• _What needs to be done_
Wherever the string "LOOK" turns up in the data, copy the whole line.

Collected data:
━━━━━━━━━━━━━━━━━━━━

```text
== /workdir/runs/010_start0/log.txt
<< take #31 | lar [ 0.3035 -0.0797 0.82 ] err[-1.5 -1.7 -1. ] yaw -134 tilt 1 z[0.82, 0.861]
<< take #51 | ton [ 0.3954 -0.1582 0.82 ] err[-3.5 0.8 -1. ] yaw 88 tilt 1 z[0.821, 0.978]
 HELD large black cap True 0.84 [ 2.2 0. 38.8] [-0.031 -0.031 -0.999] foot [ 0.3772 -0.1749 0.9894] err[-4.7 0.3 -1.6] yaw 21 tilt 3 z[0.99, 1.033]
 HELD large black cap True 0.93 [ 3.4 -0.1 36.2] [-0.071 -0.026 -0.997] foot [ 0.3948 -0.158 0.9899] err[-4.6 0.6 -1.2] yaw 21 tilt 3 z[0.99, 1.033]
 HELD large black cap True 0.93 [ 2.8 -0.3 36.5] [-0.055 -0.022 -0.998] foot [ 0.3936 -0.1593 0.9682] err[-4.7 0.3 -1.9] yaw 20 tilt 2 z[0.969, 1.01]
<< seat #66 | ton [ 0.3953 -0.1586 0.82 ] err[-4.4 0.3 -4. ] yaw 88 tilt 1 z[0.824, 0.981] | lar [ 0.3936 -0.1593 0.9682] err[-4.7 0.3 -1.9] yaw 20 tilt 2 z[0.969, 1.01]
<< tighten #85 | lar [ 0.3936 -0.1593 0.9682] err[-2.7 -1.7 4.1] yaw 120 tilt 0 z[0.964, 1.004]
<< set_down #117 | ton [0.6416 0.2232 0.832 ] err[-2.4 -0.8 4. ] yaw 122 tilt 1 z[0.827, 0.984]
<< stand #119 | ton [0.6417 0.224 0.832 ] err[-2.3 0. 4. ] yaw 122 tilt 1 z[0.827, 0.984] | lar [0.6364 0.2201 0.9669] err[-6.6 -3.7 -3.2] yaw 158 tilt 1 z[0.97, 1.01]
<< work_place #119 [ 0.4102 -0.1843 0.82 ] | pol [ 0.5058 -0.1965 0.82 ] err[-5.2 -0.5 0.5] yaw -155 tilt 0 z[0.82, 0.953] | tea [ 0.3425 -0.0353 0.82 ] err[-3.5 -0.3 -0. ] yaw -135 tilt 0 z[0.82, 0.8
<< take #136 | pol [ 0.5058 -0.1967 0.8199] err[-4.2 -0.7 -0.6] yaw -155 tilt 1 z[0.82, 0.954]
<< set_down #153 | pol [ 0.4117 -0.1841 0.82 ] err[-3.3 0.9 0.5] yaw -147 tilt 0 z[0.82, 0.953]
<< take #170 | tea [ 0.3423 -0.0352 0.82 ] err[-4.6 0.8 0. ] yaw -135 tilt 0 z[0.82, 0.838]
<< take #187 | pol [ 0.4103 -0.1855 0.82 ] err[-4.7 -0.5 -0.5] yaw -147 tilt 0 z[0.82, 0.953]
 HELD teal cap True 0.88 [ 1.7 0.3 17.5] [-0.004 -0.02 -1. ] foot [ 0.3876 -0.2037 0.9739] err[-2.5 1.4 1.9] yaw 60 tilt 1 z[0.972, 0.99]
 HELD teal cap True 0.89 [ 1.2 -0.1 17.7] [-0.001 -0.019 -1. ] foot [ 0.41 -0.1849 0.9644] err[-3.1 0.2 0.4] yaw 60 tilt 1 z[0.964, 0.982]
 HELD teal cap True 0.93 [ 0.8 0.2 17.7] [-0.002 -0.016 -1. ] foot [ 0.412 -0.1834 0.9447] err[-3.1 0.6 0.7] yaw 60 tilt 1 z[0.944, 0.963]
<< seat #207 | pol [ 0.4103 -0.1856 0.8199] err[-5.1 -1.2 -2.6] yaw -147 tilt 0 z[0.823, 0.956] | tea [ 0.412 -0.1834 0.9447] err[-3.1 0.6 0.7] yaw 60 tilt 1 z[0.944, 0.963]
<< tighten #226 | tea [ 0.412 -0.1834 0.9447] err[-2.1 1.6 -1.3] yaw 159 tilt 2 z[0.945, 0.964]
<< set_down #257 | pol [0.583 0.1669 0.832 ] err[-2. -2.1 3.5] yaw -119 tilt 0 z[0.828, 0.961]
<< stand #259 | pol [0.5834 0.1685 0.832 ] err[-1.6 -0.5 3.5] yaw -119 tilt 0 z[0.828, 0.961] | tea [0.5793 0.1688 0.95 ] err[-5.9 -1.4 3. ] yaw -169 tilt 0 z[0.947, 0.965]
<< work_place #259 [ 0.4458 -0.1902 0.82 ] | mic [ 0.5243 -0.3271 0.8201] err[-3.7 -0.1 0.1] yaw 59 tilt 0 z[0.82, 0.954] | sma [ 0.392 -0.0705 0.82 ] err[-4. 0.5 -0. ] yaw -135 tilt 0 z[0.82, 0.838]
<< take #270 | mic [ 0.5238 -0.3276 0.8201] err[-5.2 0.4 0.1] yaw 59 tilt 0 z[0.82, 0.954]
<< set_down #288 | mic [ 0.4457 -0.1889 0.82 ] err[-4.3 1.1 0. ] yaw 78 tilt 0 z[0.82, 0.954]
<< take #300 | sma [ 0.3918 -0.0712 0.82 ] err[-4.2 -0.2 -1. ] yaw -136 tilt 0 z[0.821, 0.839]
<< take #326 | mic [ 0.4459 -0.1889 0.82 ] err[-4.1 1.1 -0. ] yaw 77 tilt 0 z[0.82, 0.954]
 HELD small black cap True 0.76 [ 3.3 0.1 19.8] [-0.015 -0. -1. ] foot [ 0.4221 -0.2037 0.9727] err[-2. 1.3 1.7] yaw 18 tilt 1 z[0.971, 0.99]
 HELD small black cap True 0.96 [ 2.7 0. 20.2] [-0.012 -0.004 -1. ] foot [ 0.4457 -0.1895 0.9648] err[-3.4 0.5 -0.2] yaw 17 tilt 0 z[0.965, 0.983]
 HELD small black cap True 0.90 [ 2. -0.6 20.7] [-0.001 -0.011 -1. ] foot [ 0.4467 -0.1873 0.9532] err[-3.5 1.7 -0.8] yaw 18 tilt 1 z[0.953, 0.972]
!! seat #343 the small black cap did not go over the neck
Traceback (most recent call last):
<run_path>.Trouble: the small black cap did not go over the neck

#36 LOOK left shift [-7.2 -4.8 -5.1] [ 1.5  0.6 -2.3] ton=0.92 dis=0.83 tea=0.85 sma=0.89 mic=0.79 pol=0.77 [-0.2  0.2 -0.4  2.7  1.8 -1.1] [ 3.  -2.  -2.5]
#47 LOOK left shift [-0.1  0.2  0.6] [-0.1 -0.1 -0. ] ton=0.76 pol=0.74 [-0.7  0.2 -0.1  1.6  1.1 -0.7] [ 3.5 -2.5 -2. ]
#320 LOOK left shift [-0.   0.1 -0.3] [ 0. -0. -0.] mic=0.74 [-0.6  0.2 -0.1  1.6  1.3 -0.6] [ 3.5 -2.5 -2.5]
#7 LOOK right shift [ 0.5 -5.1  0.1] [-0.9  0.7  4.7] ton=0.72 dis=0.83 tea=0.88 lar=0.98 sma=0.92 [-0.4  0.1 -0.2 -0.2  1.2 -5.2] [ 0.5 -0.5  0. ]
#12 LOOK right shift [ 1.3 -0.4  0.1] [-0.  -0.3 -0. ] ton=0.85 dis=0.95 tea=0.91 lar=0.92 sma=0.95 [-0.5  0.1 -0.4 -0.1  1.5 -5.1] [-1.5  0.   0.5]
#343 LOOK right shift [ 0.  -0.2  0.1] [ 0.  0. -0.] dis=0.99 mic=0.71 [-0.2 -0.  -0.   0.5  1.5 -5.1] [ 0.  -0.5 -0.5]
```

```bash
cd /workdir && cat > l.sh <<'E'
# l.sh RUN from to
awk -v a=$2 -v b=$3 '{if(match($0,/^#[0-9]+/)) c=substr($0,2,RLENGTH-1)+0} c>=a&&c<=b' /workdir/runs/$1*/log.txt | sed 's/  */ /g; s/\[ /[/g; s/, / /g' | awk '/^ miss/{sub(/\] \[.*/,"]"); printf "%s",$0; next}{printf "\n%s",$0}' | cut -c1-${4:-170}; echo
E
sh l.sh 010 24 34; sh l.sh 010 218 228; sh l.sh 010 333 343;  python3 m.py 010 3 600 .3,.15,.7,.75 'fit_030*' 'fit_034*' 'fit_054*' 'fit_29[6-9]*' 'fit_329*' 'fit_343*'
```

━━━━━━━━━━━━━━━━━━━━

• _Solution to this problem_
#36 LOOK left shift [-7.2 -4.8 -5.1] [ 1.5  0.6 -2.3] ton=0.92 dis=0.83 tea=0.85 sma=0.89 mic=0.79 pol=0.77 [-0.2  0.2 -0.4  2.7  1.8 -1.1] [ 3.  -2.  -2.5]
#47 LOOK left shift [-0.1  0.2  0.6] [-0.1 -0.1 -0. ] ton=0.76 pol=0.74 [-0.7  0.2 -0.1  1.6  1.1 -0.7] [ 3.5 -2.5 -2. ]
#320 LOOK left shift [-0.   0.1 -0.3] [ 0. -0. -0.] mic=0.74 [-0.6  0.2 -0.1  1.6  1.3 -0.6] [ 3.5 -2.5 -2.5]
#7 LOOK right shift [ 0.5 -5.1  0.1] [-0.9  0.7  4.7] ton=0.72 dis=0.83 tea=0.88 lar=0.98 sma=0.92 [-0.4  0.1 -0.2 -0.2  1.2 -5.2] [ 0.5 -0.5  0. ]
#12 LOOK right shift [ 1.3 -0.4  0.1] [-0.  -0.3 -0. ] ton=0.85 dis=0.95 tea=0.91 lar=0.92 sma=0.95 [-0.5  0.1 -0.4 -0.1  1.5 -5.1] [-1.5  0.   0.5]
#343 LOOK right shift [ 0.  -0.2  0.1] [ 0.  0. -0.] dis=0.99 mic=0.71 [-0.2 -0.  -0.   0.5  1.5 -5.1] [ 0.  -0.5 -0.5]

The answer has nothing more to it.